Technically this will just set statuscode and statusmsg fields in the reply to appropriate values.

It won’t actually raise exceptions or exit your action though you should do that yourself as in the example here.

From version 0.4.3 onward there is also a fail! instead of just fail it does the same basic function but also raises exceptions. This lets you abort processing of the agent immediately without performing your own checks on statuscode as above later on.

Actions in external scripts

Actions can be implemented using other programming languages as long as they support JSON.

action "test" do
    implemented_by "/some/external/script"

The script /some/external/script will be called with 2 arguments:

  • The path to a file with the request in JSON format
  • The path to a file where you should write your response as a JSON hash

You can also access these 2 file paths in the MCOLLECTIVE_REPLY_FILE and MCOLLECTIVE_REQUEST_FILE environment variables

Simply write your reply as a JSON hash into the reply file.

The exit code of your script should correspond to the ones in ResultsandExceptions. Any text in STDERR will be logged on the server at error level and used in the text for the fail text.

Any text to STDOUT will be logged on the server at level info.


You can write a fine grained Authorization system to control access to actions and agents, please see SimpleRPCAuthorization for full details.

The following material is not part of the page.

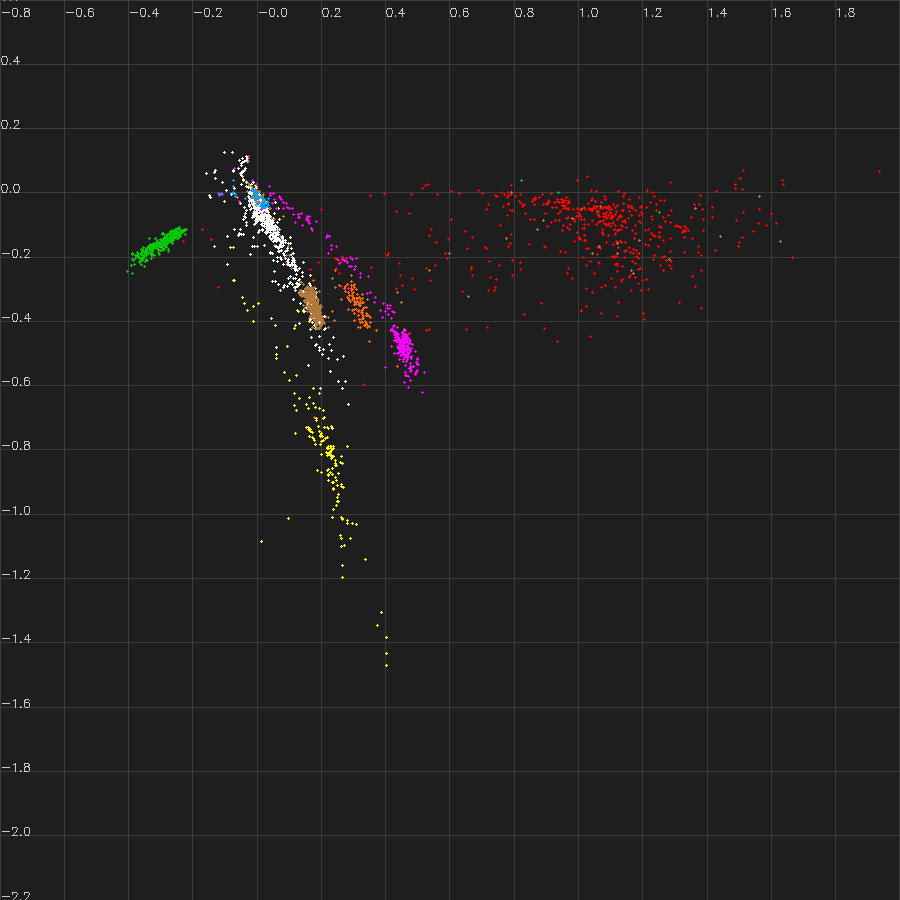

The actions that agents perform can be Audited by code you provide, potentially creating a centralized audit log of all actions. See SimpleRPCAuditing for full details.


You can write to the server log file using the normal logger class:

logger.debug ("Hello from your agent")

You can log at levels info, warn, debug, fatal or error.

Processing Hooks

We provide a few hooks into the processing of a message, you’ve already used this earlier to set meta data.

You’d use these hooks to add some functionality into the processing chain of agents, maybe you want to add extra logging for audit purposes of the raw incoming message and replies, these hooks will let you do that.

Hook Function Name Description
startup_hook Called at the end of the initialize method of the RPC::Agent base class
before_processing_hook(msg, connection) Before processing of a message starts, pass in the raw message and the MCollective::Connector class
after_processing_hook Just before the message is dispatched to the client


Called at the end of the RPC::Agent standard initialize method use this to adjust meta parameters, timeouts and any setup you need to do.

This will not be called right when the daemon starts up, we use lazy loading and initialization so it will only be called the first time a request for this agent arrives.


Called just after a message was received from the middleware before it gets passed to the handlers. request and reply will already be set, the msg passed is the message as received from the normal mcollective runner and the connection is the actual connector.

You can in theory send off new messages over the connector maybe for auditing or something, probably limited use case in simple agents.


Called at the end of processing just before the response gets sent to the middleware.

This gets run outside of the main exception handling block of the agent so you should handle any exceptions you could raise yourself. The reason it is outside of the block is so you’ll have access to even status codes set by the exception handlers. If you do raise an exception it will just be passed onto the runner and processing will fail.